Boundaries are vital in human systems and they are so ubiquitous that we often don’t even notice them. Tavistock group relations processes work with a couple of key boundaries: time, place and task. I am observing in my interactions with clients, and also in my own life the impact of the pandemic on time and space boundaries. Most of us need to navigate the complexity of human interaction in purely virtual spaces now.

This falling away of physical boundaries has also led to the erosion of time boundaries. One day flows into the next. We have lost the routines and rhythms that enabled us to switch identity and role, we don’t even have the physical change of walking between meeting rooms or commuting to work. People burn out from working spending long hours in back to back Zoom calls. Those who manage to navigate this best seem to be emphasising the Task boundary. Some might call this purpose, why we do what we do. This situation is not sustainable, and systems are often not set up in ways where individuals feel safe to assert their own authority to re-establish boundaries.

Eliat emphasized that a crucial role of leadership in these COVID times is to establish firm, healthy boundaries with humility and even tenderness, and in ways that acknowledge our interdependence on others.

Complexity is messy and entangled, filled with tensions, dualities and ambiguity. There is always, simultaneously the possibility for creativity and destruction. Complexity invites us to engage with risk, and when we can do so in generative ways we can create an abundance of opportunity. But if anxiety sets in, we lose our ability to imagine, we become very concrete in our thinking, and we fall into a scarcity paradigm. Leaders can create and shape expansive environments that support experimentation, bring out the best in others and unleash a collective spirit of leadership, or they can create diminishing environments that reduce possibility, create competition and deauthorise others. A crucial part of our work is to enable leaders to navigate this ambiguity and grow in their capacity to do the former.

This was a vibrant and productive conversation, and it is impossible to do it justice in a short post. Please take the time to listen to the recording. Premium Members can view the recording in Our Haunt.

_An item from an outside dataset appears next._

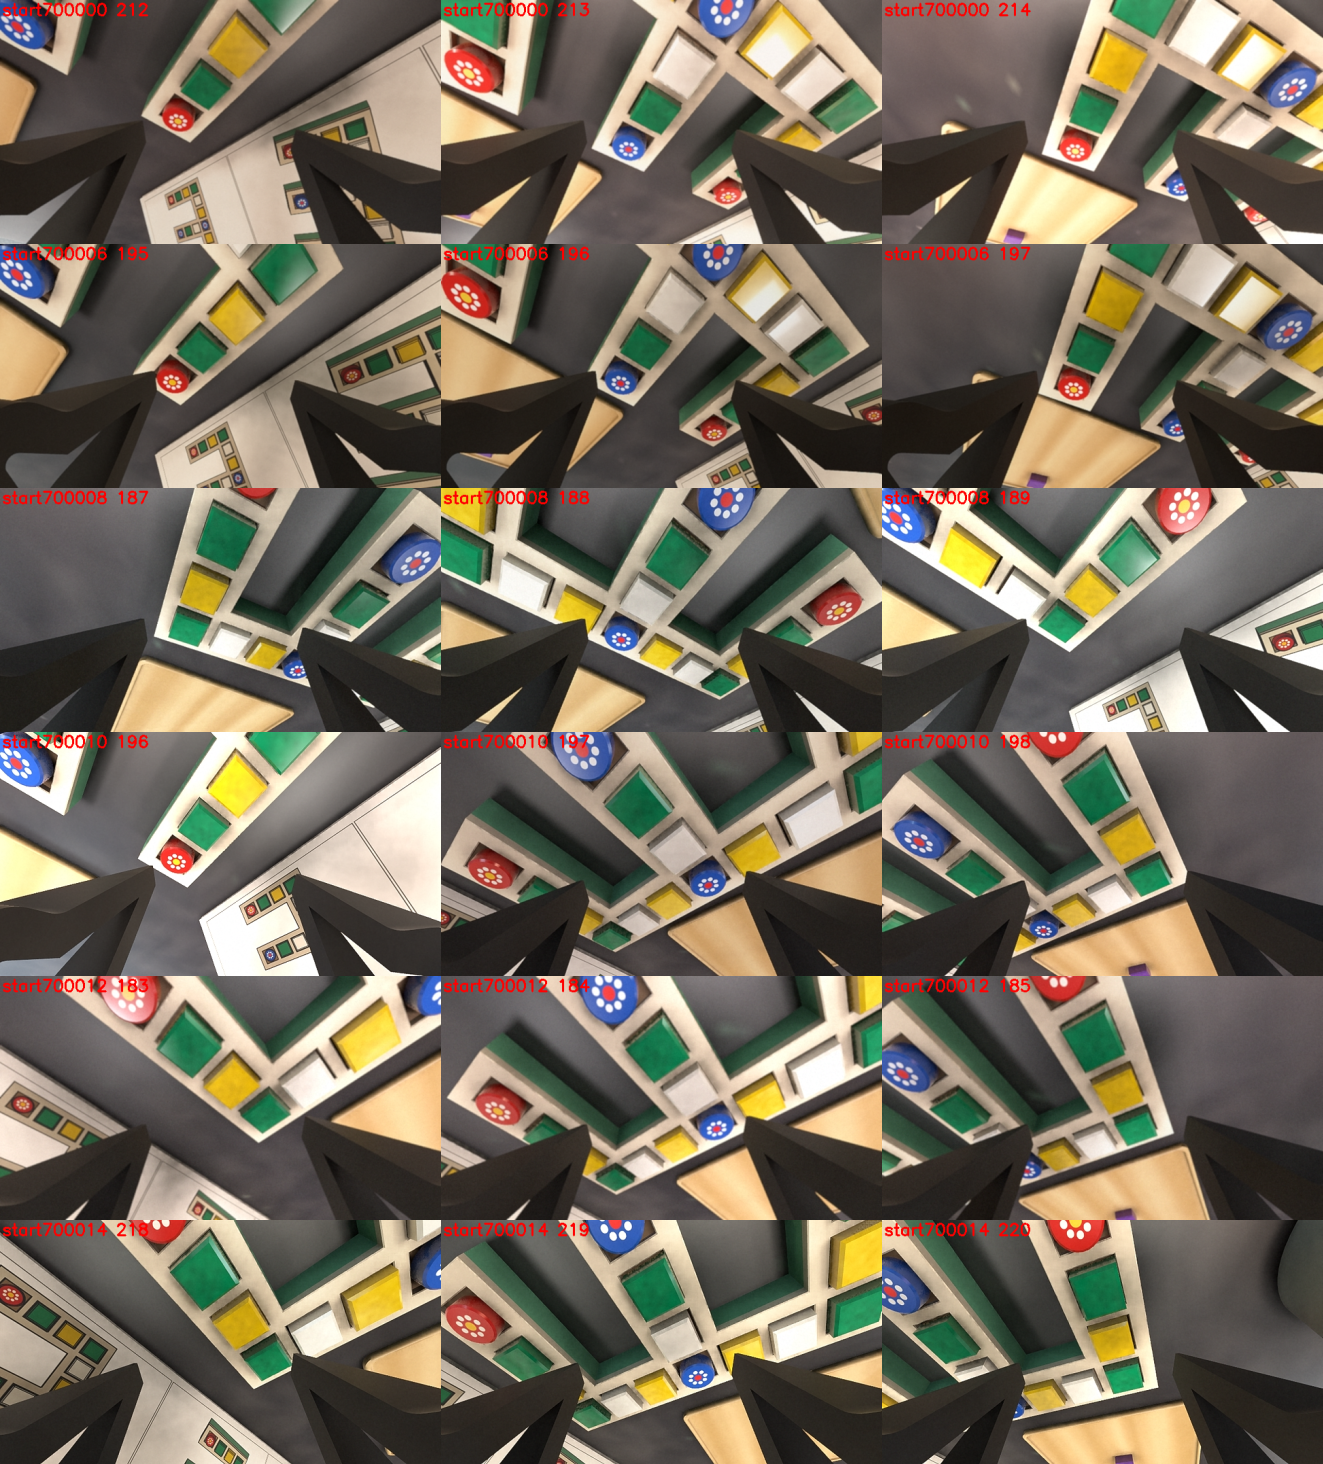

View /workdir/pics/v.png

Jennifer’s closing statement perfectly summarises the spirit of the conversation, so I thought I’d quote it here verbatim:

“… in a world that is so increasingly interconnected, that interconnectivity along with the speed of information flows create what I think of as a world where our old stories that held at bay the complexity that we used to have, those old stories no longer hold at bay the complexity. In many ways, the stories are shattering as the interconnectivity is developing. And I’m really hopeful in this moment that we are going to be able to tell new stories, we are going to be able to come up with new narratives. That we are going to be able to reach across the polarising, dividing narratives that we have so far held. I think of these as simple stories.

Which is what humans have relied on, it’s what our psychobiology leans into, it’s what our bodies automatically generates for us. And with everything becoming more visible to us; with the fault lines in those stories more apparent in very tangible, indisputable ways right now, I think it is the moment for us to collectively be able to write a new story that holds and shapes what’s possible for us as a human race. That reconnects us to ourselves, our bodies, our dreams, our hopes, and to each other and the ways that we are so similar. And then to the threads of the natural world and the way we are threaded through with our context. That we are not separate from, we are OF our contexts. And I think this moment stands at a precipice, I think that we could go either way here. And so it is my hope that everybody that has come to have this conversation, you at Cognitive Edge and all the extraordinary work that you and Dave are doing, everybody who is here, Mary and her work, Eliat and her work, me and my work, that we are all sort of coaxing and nurturing the birth of not just a new story but a new capacity for telling more complex stories and for living our way into them. This is what makes me hopeful about this moment.”